Dr. George Maat of the University of Leiden’s School of Medicine came to study a skeleton unearthed on Geronisos in 2004. He has identified it as belonging to an individual aged 7.5-14.5 years, most probably in the 10-12 year old range. Though the child is too young to show definitive indicators of sex, indentations on the chin point may indicate that the individual was male. Buried at the very base of the island, these skeletal remains have given a C-14 date of the 1st century B.C.-1st century A.D.

Dr. Jolanta Mlynarczyk of the Univeristy of Warsaw continued her study of the late Hellenistic ceramics of Geronisos, while Dr. Mariusz Burdajewicz of the Warsaw Museum continued his study of the glass finds and prepared drawings of the pottery and architecture. Dr. Richard Anderson, architect of the Agora Excavations in Athens, prepared a new site plan of Geronisos using a total station laser theodolite.
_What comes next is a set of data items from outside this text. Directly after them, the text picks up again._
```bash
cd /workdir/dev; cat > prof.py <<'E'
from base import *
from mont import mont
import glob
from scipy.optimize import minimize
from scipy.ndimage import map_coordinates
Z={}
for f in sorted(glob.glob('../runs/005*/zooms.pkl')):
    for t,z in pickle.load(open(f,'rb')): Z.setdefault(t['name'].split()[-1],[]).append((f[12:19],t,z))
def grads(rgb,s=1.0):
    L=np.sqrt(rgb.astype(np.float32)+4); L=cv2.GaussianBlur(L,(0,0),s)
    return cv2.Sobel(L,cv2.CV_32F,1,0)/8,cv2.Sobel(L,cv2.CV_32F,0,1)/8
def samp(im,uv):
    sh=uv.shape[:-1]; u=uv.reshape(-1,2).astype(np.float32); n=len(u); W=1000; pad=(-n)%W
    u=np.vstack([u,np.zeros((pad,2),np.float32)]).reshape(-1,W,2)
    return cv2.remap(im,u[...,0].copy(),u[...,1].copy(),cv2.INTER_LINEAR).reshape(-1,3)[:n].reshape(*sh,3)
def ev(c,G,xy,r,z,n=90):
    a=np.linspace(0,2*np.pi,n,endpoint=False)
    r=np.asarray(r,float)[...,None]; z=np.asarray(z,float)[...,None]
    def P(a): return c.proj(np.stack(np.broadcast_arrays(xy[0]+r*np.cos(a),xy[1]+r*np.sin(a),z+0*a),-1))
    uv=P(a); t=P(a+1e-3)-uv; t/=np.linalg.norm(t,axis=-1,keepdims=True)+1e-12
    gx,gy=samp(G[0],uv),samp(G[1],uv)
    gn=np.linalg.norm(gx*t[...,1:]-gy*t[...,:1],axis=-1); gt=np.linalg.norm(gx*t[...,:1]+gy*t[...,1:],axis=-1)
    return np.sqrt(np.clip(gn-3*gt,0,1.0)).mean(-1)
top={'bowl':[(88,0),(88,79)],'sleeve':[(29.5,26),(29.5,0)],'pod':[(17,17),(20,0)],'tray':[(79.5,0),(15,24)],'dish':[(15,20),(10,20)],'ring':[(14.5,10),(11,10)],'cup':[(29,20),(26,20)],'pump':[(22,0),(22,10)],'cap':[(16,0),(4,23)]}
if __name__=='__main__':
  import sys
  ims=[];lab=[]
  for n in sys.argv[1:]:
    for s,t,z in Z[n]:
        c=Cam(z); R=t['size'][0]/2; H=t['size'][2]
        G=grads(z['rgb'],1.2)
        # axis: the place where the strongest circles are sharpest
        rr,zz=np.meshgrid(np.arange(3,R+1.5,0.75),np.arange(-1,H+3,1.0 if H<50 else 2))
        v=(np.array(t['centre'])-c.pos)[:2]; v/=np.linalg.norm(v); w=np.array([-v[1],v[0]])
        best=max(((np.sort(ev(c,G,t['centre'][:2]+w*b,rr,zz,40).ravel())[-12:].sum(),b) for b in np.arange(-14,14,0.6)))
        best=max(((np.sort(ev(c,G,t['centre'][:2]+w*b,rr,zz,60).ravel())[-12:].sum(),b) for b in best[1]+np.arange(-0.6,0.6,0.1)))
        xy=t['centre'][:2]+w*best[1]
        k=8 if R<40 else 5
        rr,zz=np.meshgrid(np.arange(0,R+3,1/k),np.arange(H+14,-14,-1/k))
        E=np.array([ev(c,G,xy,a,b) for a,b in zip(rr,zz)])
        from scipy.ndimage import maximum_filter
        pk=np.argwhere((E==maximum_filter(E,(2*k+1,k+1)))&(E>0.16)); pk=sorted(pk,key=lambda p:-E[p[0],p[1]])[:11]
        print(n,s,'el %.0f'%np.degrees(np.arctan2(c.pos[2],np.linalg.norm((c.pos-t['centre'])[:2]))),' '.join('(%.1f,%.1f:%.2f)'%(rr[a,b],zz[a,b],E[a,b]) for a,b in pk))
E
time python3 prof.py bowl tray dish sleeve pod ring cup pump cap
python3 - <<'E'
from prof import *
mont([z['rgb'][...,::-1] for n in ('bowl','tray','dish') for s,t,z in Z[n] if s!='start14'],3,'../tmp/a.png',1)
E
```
Simon Demetropoulos served as staff ecologist and began his study of the Geronisos land snails. Dr. Paul Croft of the Lemba Archaeological Field Unit oversaw the ongoing program of rubble wall consolidation and in situ conservation. Walls were reconstituted using a mortar of red sand, white sand, lime, and cement in proportions recommended by the Department of Antiquities of Cyprus. Mud pisι was reconstituted with a mixture of Geronisos earth, marl, chaff, and wood glue. All wall foundations have been covered with geo-textiles at the close of the season and buried in a light backfilling of earth for protect from the elements.